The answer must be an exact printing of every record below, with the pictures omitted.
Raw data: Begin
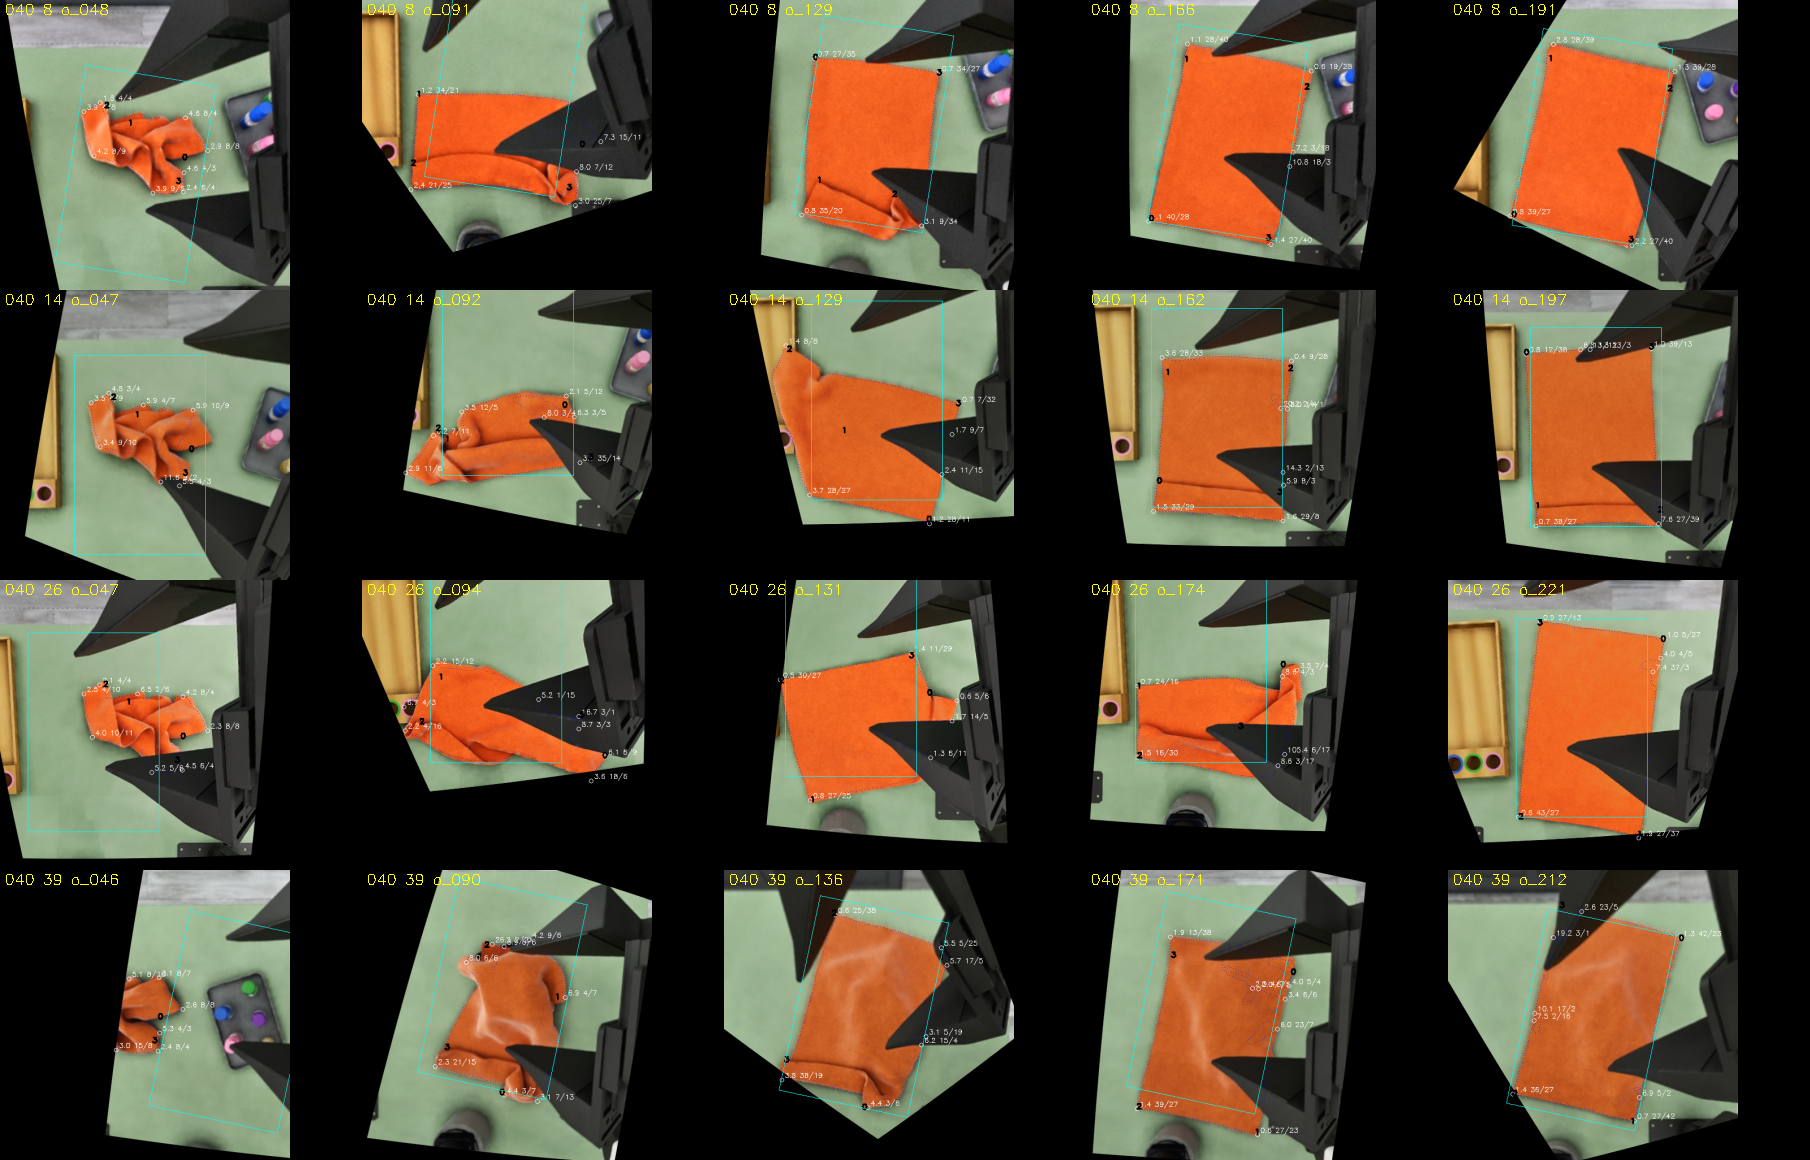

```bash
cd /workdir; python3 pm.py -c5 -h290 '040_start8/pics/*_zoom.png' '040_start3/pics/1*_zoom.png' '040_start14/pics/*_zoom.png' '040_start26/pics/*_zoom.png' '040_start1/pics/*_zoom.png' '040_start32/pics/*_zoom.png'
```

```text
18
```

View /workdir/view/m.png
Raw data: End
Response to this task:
```bash
cd /workdir; python3 pm.py -c5 -h290 '040_start8/pics/*_zoom.png' '040_start3/pics/1*_zoom.png' '040_start14/pics/*_zoom.png' '040_start26/pics/*_zoom.png' '040_start1/pics/*_zoom.png' '040_start32/pics/*_zoom.png'
```

```text
18
```

View /workdir/view/m.png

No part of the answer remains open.